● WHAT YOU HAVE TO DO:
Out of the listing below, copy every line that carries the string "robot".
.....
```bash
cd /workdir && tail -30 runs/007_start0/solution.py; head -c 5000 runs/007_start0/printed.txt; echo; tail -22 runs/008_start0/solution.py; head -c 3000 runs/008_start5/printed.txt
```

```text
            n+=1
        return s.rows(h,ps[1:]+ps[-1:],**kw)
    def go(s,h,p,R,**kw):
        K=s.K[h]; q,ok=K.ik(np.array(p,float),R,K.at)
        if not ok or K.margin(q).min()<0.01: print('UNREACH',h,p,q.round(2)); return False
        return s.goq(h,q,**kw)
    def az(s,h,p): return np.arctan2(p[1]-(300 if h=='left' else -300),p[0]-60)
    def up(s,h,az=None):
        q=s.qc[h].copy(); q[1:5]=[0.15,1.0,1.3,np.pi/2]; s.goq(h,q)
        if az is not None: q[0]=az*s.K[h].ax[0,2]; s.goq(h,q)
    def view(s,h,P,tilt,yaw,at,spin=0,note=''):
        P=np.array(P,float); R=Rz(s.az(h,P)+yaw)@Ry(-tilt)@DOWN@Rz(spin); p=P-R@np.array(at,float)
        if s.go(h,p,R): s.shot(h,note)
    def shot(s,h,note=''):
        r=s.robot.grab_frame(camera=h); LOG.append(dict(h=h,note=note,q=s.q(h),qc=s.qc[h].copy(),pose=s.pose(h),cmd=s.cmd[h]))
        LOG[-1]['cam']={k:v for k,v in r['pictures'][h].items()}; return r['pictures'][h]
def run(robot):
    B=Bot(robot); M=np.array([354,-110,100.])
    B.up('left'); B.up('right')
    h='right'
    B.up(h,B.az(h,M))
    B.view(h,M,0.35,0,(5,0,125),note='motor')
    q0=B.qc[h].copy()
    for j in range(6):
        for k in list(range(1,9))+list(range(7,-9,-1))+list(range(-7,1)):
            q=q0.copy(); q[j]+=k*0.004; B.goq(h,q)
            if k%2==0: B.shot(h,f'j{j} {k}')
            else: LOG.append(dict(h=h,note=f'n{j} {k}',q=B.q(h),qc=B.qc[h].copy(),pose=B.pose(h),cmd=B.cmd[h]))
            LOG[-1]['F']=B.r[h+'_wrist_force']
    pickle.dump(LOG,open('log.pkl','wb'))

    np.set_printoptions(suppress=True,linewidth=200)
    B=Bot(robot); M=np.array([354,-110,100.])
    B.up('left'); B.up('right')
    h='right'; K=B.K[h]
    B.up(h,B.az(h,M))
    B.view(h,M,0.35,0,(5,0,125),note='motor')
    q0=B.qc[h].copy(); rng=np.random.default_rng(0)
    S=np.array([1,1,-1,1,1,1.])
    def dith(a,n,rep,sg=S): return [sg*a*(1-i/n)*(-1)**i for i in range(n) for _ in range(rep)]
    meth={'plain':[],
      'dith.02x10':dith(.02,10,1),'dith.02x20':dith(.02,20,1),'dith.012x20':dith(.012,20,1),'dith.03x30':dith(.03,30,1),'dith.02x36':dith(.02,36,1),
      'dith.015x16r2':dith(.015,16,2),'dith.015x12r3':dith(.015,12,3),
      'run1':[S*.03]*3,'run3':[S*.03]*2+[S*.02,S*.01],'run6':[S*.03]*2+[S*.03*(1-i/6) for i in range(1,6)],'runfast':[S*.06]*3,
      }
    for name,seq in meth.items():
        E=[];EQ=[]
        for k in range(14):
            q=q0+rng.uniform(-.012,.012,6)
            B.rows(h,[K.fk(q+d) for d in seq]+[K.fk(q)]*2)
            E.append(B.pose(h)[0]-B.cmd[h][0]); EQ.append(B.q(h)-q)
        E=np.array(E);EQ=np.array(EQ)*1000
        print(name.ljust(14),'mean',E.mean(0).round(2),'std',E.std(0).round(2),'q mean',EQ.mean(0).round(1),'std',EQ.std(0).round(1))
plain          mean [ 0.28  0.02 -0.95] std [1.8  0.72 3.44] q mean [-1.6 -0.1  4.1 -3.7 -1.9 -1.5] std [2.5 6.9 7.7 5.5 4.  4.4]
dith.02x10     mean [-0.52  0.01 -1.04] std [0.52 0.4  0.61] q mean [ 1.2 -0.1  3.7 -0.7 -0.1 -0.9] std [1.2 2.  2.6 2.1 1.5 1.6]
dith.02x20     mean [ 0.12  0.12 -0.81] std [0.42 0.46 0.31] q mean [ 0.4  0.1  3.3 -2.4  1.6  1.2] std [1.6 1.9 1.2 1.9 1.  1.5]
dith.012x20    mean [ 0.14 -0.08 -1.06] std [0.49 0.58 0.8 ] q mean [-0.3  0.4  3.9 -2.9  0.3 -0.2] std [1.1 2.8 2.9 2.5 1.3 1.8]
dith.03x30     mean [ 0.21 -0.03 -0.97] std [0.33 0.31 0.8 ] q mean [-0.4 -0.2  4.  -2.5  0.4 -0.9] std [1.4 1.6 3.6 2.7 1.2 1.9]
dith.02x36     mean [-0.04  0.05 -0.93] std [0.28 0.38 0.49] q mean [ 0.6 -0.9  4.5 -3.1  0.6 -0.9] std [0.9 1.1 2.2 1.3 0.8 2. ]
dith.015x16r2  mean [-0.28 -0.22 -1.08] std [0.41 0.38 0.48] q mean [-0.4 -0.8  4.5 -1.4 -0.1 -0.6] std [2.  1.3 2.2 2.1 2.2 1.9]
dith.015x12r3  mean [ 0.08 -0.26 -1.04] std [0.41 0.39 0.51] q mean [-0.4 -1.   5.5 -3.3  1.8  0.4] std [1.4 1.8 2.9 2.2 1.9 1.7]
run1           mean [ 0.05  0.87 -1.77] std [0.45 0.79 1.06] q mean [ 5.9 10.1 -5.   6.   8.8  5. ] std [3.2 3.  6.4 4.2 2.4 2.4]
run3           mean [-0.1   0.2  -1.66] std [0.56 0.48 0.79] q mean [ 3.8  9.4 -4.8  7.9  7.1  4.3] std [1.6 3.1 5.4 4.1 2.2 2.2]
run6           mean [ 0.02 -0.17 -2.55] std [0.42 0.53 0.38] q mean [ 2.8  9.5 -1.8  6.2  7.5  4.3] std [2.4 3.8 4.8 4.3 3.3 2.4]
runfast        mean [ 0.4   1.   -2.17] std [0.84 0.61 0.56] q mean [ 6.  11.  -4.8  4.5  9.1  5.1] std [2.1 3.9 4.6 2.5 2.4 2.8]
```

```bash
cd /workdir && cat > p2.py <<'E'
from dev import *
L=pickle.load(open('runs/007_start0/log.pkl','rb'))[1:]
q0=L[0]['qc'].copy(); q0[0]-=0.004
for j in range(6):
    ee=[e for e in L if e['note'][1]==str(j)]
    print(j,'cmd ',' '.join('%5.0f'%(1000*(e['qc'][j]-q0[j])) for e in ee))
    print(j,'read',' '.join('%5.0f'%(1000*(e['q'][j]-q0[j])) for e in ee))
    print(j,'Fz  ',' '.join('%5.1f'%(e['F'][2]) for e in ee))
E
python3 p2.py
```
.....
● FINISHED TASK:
        r=s.robot.grab_frame(camera=h); LOG.append(dict(h=h,note=note,q=s.q(h),qc=s.qc[h].copy(),pose=s.pose(h),cmd=s.cmd[h]))
def run(robot):
    B=Bot(robot); M=np.array([354,-110,100.])
    B=Bot(robot); M=np.array([354,-110,100.])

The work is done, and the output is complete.